商店街の現状を踏まえ地域コミュニティにおける豊かな生活を支える場としての近隣型商店街のこれからのあり方について、学生の皆さんからの幅広いアイデアを募集します。
提案内容は京都市内の近隣型商店街に対するものであれば対象地を問いません。商店街を核とした周辺地域のまちづくりや、商店街の個店・空き店舗の活用など、通りや建物に関するハードなものから、活動や仕組みづくりなどソフトなものまで自由に提案して下さい。
※本コンペにおける近隣型商店街とは、「地元住民が徒歩または自転車などにより日用必需品など日常の買い物をする商店街」とします。(参考HP:http://www.syouren.or.jp/c00049.html ※地域型商店街参照)
※入賞作品の中で、実現性が高く且つ商店街の期待に沿う提案については、次年度京都商店連盟の支援の下、提案者自身によるその実現化に向けた取組みを行っていく予定です。

応募資格・応募条件
  1. 日本国内の大学院、大学、短大、高等専門学校、専門学校等に所属する学生のグループまたは個人。専門分野は問いません。
  2. 応募者およびグループ構成者のうち1名以上がキックオフワークショップに参加して下さい。
  3. 応募に際しては、代表者(連絡責任者)1名及び所属する大学等の担当教員を明記してください。
スケジュール

応募登録期限:2009年7月31日(金)
キックオフワークショップ:2009年8月 8日(土)
フィールドワーク(任意参加):2009年9月予定
作品提出受付期間:2009年10月26日(月)〜10月30日(金)
第一次審査結果通知:2009年11月中旬
公開プレゼンテーション・第二次審査・表彰式:2009年12月予定
展示会:表彰式から1週間程度

応募登録について
  1. キックオフワークショップ
    本コンペの概要や京都の近隣型商店街に関する情報提供(商店街関係者による説明等)や、意見交換等を行います。
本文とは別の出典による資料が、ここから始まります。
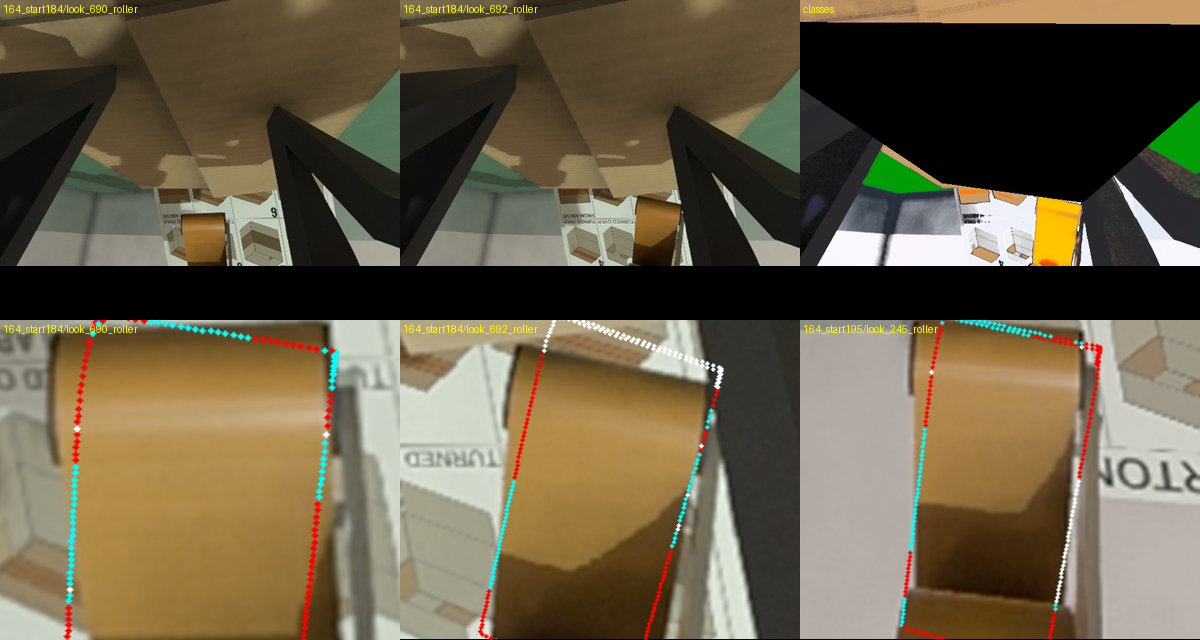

※グループ応募の場合、1名以上は必ず参加して下さい。
    開催日:2009年8月8日(土)
    時間:13:00〜14:30(コンペ説明 他)15:00〜17:00(関連セミナー「地域に密着した商店街とまちづくりの接点〜頑張る商店街の現状とまちづくりで果たしている役割」)
    場所:(財)京都市景観・まちづくりセンター(問合せ先参照)
  2. フィールドワーク ※任意参加
    京都市内の近隣型商店街の現状を知る機会として、実際に商店街を歩き、商店街関係者との意見交換を実施します。(9月実施予定) 詳細についてはキックオフワークショップの際に案内するとともに、随時HPでの案内や参加希望者へE-Mailで連絡いたします。
提出物
  1. A1サイズ(594mm×841mm)のパネル1枚(横使い、厚さ5mm程度のスチレンボード等によりパネル化したもの、額装しない)
  2. 上記1のA3サイズ縮小版(パネル化しない)
  3. 概要書(A4サイズ、1枚)、概要書のフォーマットについては、9月初旬より(財)京都市景観・まちづくりセンターのホームページからダウンロードできます。
  4. 上記②、③のデジタルデータが入ったCD(②はPDFファイル、③はWordファイル)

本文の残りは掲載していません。